那孩子摇了摇头,黄大夫眉头一皱。
    转头对那妇人道:“夫人,老夫要全面检查一下这孩子的身体,还请你回避一下。”
    那妇人见他们似乎诊断出了病症,连忙点头称好的走了出去,等屋内只剩下三人的时候,黄大夫清咳一声,对宋以真道:“现在我们要检查他的下体。”
    宋以真点头,黄大夫见她神色平常,便在心中叹气,果然是能神游太虚见识另类医学的人物,丝毫没有小女儿的扭捏和羞怯之意。
    宋以真很淡然的动手脱掉那孩子的裤子,倒是那孩子有些不好意思的夹紧腿。脸色涨的通红,宋以真见状,面无表情的说:“你当我是颗大白菜好了。”
    “…………”
    黄大夫险些笑场,他又轻咳一声,伸手拍了拍那孩子的腿,轻声道:“放轻松,我们须得细细检查,才能知道你到底是什么病症。”
    说着见那孩子实在不配合,便抽出银针扎在他身上,那孩子觉得身体一软,便只能任由两人摆布。
    黄大夫一边检查那孩子的下体一边轻声对宋以真道:“疝气,除了我方才说的那些症状之外,还有男女之分。”
    说着,他指着那孩子明显肿大的下身道:“男子发生的阴囊部位,会产生阴囊坠胀,导致行走不便的症状。”顿了顿,他又补充道:“若是女子,则会在发生在宫部,使得下身明显肿大,还会有坠胀和疼痛感。”
    宋以真连连点头,将黄大夫说的这些问题记在心里。
    “积气为疝,疝者痛也。应当施以行针和药物,行行气祛瘀之法。”说着,他顿了顿,看着那孩子肿胀的腹部,皱了皱眉眉,轻声道:“但这孩子病来已久,且疝块肿大,嵌顿在腹中,若是药物之法不行,只怕很难办?“
    “我们可以切开腹部将移位的器脏纳入腹腔。
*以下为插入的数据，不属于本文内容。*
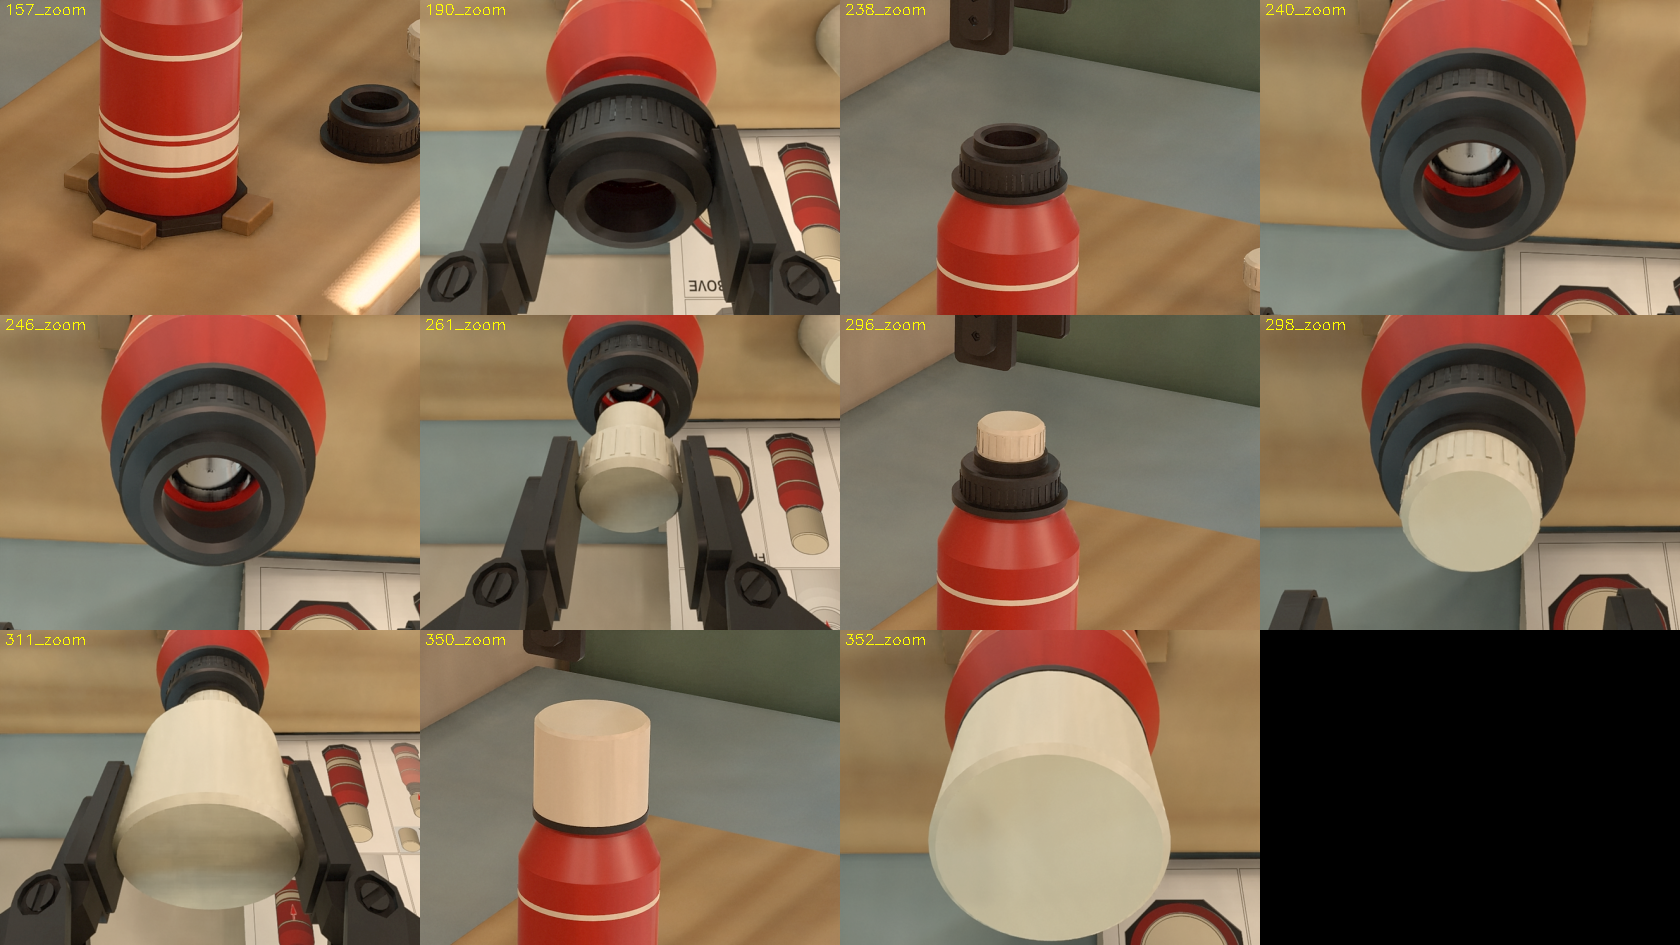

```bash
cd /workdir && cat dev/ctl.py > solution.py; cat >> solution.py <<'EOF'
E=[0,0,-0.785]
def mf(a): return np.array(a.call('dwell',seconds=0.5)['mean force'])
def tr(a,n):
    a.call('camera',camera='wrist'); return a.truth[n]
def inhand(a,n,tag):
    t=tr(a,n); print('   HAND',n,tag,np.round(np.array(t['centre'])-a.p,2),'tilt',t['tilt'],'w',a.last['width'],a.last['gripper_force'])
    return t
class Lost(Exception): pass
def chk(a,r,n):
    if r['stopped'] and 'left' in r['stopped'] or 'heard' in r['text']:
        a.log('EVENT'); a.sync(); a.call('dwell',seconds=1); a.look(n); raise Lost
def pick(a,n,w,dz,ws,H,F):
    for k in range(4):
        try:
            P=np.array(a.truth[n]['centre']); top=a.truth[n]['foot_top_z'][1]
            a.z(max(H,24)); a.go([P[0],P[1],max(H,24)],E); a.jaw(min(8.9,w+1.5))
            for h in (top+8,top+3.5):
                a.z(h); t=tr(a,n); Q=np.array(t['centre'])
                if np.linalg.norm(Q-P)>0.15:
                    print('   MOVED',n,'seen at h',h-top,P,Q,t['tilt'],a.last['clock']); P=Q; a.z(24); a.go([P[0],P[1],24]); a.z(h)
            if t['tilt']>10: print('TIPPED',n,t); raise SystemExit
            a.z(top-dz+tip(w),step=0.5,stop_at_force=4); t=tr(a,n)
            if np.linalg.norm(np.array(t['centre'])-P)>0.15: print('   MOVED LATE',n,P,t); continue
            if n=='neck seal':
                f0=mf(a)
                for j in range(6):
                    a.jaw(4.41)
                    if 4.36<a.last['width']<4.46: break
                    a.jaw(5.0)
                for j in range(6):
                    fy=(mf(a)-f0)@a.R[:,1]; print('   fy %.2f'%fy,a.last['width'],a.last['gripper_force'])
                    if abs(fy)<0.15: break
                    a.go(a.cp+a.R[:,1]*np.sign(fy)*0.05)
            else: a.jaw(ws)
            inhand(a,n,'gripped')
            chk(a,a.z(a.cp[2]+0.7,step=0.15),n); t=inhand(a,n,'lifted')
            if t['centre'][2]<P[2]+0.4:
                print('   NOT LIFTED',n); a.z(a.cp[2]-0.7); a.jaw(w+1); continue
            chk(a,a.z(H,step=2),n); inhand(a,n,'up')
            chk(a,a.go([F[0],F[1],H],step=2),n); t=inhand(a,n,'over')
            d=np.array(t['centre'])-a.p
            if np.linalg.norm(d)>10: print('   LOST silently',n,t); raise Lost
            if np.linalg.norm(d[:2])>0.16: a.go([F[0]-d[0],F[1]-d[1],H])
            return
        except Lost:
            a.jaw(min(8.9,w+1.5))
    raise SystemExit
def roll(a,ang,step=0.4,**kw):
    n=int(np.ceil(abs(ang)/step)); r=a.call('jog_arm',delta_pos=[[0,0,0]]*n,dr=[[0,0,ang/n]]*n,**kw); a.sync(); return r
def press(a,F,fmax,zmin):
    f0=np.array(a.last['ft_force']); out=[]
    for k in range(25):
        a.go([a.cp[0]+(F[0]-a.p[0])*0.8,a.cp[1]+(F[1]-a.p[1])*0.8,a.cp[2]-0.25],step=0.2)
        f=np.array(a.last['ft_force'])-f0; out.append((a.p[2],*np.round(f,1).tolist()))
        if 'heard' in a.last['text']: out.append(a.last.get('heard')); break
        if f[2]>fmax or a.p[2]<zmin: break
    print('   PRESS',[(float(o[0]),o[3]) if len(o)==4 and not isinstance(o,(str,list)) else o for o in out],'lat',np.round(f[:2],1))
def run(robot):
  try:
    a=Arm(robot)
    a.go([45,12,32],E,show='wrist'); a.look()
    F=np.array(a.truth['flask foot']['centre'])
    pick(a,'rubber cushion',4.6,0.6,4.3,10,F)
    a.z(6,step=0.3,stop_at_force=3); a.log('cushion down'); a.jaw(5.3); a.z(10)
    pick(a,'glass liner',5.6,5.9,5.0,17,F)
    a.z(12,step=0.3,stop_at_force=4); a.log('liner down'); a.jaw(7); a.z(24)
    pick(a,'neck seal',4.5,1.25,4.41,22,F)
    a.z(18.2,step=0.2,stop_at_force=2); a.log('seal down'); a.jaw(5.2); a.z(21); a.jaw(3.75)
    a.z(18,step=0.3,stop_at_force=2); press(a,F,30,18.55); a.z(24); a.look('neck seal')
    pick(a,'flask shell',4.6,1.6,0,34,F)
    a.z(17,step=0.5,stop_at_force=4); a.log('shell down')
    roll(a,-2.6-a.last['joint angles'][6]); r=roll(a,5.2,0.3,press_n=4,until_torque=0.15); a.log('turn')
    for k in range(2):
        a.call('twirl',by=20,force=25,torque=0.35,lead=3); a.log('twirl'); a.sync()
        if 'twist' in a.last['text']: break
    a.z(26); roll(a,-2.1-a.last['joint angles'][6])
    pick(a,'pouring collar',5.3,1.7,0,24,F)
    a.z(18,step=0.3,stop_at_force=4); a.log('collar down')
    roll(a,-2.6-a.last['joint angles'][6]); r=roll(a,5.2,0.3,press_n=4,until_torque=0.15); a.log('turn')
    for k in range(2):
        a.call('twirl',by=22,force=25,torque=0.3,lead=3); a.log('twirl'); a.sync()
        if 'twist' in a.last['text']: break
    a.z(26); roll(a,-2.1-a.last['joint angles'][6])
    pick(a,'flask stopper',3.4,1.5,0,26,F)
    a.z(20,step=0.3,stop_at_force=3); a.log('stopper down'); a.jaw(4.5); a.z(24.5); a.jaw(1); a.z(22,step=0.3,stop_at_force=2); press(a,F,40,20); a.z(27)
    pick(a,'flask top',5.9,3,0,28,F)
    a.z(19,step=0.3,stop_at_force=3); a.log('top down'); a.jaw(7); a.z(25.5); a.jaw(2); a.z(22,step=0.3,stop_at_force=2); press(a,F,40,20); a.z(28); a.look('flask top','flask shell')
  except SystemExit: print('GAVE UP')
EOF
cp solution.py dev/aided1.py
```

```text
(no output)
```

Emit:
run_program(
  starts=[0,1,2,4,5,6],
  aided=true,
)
”
    在现代开刀治疗疝气是很常见的一种手术,只是在古代医疗不发达,没办法这样做而已。
    如今,有了宋以真这个穿越者,倒是解决了很多困难。
    黄大夫一听,也是双眼一亮。
    当他们把可能要开腹的消息告诉了那妇人之后,那妇人一脸惊惧的抱着孩子,坚决不同意黄大夫和宋以真说的法子。
    两人没办法只能采取保守的药物治疗方法,几服药下去那孩子的症状倒是减轻了不少,肚子里的硬块摸着也小了许多。
    几人欣喜不已,那妇人见自家孩子病情好了许多,也不在喊着肚子痛了,便念着地里的农活,要把孩子带回去。
    黄大夫和宋以真几经劝阻无效,只能多开了几幅方子给两人,让那妇人时刻注意这小童的病症,若有不对的地方让她赶紧送来医院。
    那妇人感恩戴德的接了药,便带着孩子走了。
    回去的时候,却在街上听见有人谈论回春堂的开腹切喉之术。
    她听那些人说的骇浪惊涛,心里不免想起了黄大夫和宋以真先前说要给孩子开腹的说法。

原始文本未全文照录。